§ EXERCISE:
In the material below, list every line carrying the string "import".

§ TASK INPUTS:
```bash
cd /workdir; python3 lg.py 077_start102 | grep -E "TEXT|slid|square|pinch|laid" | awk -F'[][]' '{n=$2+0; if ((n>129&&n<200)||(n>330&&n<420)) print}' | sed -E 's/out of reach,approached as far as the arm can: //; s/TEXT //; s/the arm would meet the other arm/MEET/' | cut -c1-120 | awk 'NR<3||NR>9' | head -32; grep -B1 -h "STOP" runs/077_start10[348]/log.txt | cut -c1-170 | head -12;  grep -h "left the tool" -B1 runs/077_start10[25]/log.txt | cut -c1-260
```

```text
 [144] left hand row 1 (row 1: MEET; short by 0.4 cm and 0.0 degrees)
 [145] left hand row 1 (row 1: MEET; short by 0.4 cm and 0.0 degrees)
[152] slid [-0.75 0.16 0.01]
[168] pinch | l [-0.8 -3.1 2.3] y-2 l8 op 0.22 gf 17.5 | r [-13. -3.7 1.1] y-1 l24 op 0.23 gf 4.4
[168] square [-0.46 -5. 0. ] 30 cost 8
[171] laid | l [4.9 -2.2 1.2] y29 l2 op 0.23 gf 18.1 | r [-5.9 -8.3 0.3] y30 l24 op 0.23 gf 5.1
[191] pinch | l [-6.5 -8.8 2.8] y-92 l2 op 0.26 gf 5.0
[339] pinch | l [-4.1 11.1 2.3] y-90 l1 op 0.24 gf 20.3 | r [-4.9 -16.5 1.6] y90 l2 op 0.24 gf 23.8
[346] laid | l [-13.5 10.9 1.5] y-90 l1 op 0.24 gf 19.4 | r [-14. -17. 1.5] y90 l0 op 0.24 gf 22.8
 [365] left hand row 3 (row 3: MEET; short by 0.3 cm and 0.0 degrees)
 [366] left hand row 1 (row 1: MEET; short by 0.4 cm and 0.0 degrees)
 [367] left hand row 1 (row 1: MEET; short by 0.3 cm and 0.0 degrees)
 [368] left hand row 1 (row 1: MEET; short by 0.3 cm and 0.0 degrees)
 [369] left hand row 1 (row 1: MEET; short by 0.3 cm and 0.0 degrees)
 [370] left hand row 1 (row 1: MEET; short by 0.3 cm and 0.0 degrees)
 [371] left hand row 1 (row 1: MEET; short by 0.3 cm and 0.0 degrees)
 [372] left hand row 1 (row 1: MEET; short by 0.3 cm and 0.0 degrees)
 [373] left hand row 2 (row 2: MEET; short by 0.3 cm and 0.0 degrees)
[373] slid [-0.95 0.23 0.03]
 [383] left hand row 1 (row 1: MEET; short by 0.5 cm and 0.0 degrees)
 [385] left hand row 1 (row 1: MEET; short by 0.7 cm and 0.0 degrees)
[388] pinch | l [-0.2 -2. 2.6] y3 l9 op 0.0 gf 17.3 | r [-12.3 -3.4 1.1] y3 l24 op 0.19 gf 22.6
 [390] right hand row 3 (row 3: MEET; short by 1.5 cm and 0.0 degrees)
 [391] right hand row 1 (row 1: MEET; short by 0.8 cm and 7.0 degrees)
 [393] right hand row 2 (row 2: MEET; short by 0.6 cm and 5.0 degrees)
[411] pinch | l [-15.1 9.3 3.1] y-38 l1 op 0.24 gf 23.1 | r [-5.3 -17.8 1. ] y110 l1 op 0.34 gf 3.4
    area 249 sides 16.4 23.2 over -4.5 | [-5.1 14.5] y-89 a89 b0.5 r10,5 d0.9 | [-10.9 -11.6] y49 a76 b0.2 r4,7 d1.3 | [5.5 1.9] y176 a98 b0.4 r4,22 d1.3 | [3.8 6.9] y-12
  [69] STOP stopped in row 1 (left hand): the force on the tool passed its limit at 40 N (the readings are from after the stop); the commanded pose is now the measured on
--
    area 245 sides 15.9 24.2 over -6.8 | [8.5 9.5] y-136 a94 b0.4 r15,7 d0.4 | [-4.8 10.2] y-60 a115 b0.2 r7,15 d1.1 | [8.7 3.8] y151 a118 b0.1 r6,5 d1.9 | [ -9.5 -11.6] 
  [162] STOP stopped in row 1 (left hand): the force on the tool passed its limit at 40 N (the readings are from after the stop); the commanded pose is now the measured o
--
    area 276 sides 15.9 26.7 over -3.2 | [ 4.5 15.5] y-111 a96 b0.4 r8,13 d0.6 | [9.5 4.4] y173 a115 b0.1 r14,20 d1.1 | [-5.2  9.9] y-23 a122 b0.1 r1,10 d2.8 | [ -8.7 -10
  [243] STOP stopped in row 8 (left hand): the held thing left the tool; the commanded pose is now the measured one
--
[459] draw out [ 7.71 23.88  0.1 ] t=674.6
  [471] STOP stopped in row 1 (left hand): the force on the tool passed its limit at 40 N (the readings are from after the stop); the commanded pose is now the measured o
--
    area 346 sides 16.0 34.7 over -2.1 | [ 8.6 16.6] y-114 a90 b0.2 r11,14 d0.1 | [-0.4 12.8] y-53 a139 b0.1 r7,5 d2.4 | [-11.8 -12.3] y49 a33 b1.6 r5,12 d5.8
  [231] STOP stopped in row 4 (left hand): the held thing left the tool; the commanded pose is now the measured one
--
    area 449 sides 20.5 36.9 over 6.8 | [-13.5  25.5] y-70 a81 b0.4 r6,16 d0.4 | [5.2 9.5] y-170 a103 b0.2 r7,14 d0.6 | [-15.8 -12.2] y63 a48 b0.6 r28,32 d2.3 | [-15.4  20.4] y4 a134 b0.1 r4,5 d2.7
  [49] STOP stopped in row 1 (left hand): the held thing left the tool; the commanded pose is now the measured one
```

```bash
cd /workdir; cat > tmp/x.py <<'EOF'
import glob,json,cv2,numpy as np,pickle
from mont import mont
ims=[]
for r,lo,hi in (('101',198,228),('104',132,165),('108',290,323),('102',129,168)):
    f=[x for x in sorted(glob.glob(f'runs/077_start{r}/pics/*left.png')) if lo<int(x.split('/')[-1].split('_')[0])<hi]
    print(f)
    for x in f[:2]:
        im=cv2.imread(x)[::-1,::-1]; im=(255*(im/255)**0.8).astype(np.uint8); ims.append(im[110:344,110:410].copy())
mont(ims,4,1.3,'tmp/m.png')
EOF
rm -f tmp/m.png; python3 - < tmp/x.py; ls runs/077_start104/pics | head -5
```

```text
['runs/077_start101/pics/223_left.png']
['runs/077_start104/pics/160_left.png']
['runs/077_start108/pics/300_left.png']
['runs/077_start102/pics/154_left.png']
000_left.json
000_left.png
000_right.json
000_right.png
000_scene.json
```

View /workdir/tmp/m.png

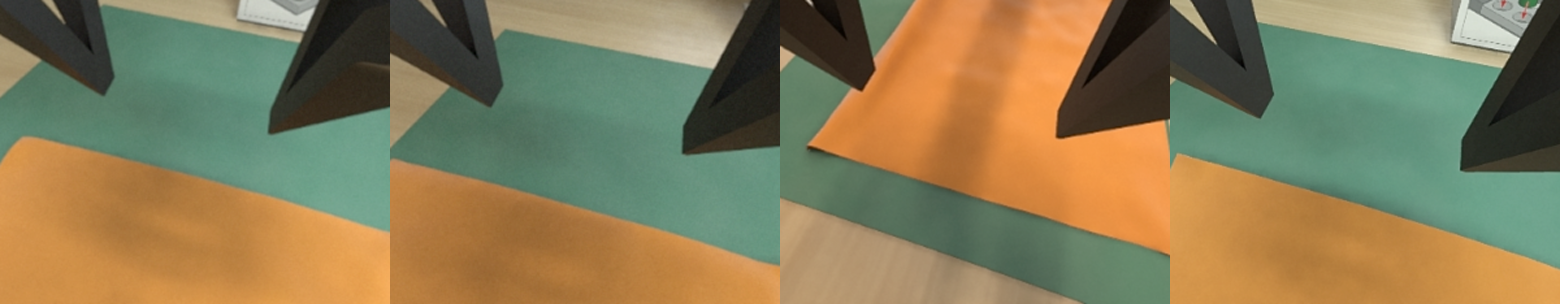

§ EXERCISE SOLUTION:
import glob,json,cv2,numpy as np,pickle
from mont import mont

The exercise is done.